I found a spring shop in Detrioit that seems to be a good choice for when I replace the rear springs on mine. They have original OE blueprints and build to exact or custom specs.
https://www.eatondetroitspring.com/
I'm not buying generic springs again. I've already been there on another vehicle.
As far as 300 performance stuff, check out this crank scraper. https://crank-scrapers.com/Ford_straight_six.html
No idea if it'll do anything below the lowly six's max RPM, if anything at all, but it's gotta add at least much power as a NOS sticker on the back glass.

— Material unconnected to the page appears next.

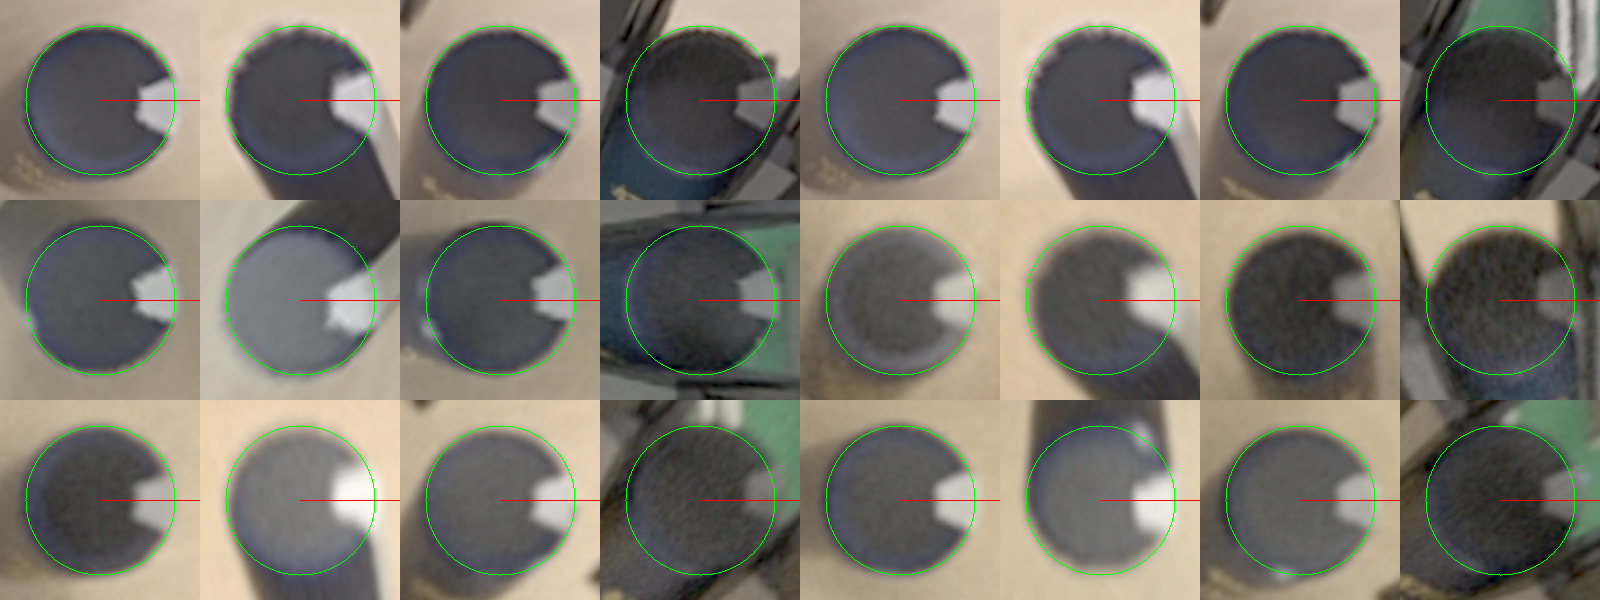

Something interesting with at least he Chevy 292 and Ford 300 was they also came in industrial versions with forged cranks and some other goodies. I've been told the 2ton truck versions had 7qt oil pans. Some 292 blocks made in Mexico supposedly have a stronger/longer wearing iron alloy (I guess like the big Caddy V8s). My 292 came from a Massey Ferguson soy bean combine; pulled it myself.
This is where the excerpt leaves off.